Epic Carnival | Where Sports and Pop Culture Collide: TOP 10 SPORTS CONSEQUENCES OF GLOBAL WARMING

TOP 10 SPORTS CONSEQUENCES OF GLOBAL WARMING

by DMtShooter, Five Tool Tool

Using the same sad sample size logic used by Okalahoma Senator Tom "Last winter was cold, so all the scientists are wrong" Coburn... gosh, it's hot out. So hot, we have to think that we have ruined the planet forever, and that it's All Our Fault. (Well, actually, yours. I take public transportation and ride a bike and have bowel movements that smell like good barbecue.)

And yes, this list is dedicated to my good friend CMJDad, who is convinced that global warming isn't just a myth, it's a conspiracy foisted by people (perhaps those swine at Big Mecury In The Landfill Light Blub) who want to pry his big truck from his cold, dead hands.

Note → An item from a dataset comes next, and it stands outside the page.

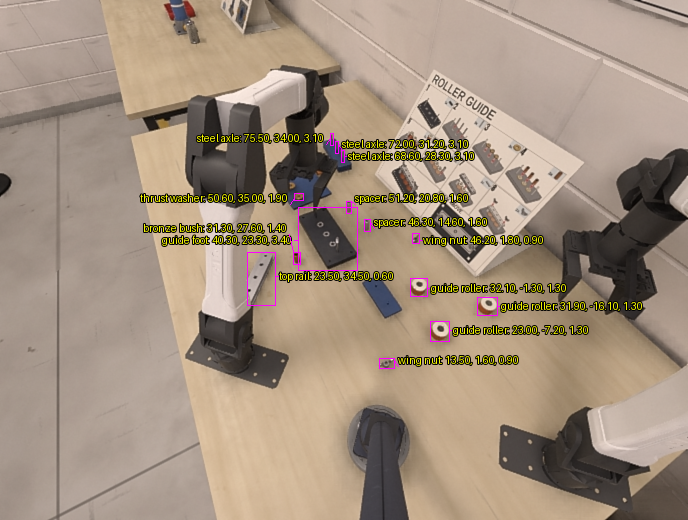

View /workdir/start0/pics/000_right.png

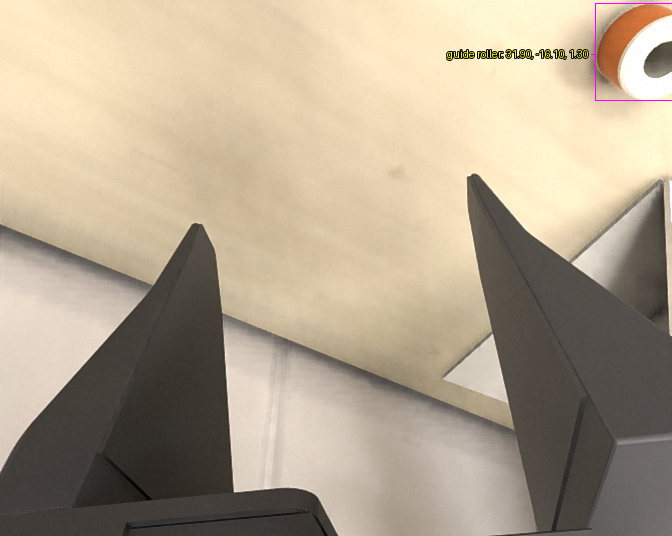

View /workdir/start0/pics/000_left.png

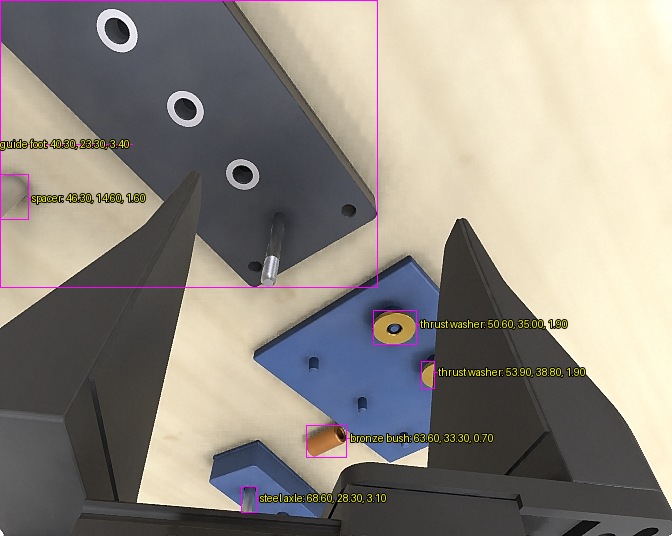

Enjoy, friend!

10. PGA Tour adds tour dates in Greenland, Iceland, Alaska and Mars, Bitches

9. Florida Marlins are flooded out, inconveniencing dozens of fans and players

8. Younger Packer fans think that "Frozen Tundra" is something you drink when all the beer is gone

7. NBA superstars flock to the free agent mecca that is Minnesota

6. NFL summer camps finally achieve real suspense with heat-related body counts

5. NASCAR outlawed, which helps it become the most popular sport in the country

4. People stop caring about hockey south of the US-Canadian border

3. Hot players no longer said to be "on fire"; instead, the term will be "emitting undue amounts of greenhouse gases"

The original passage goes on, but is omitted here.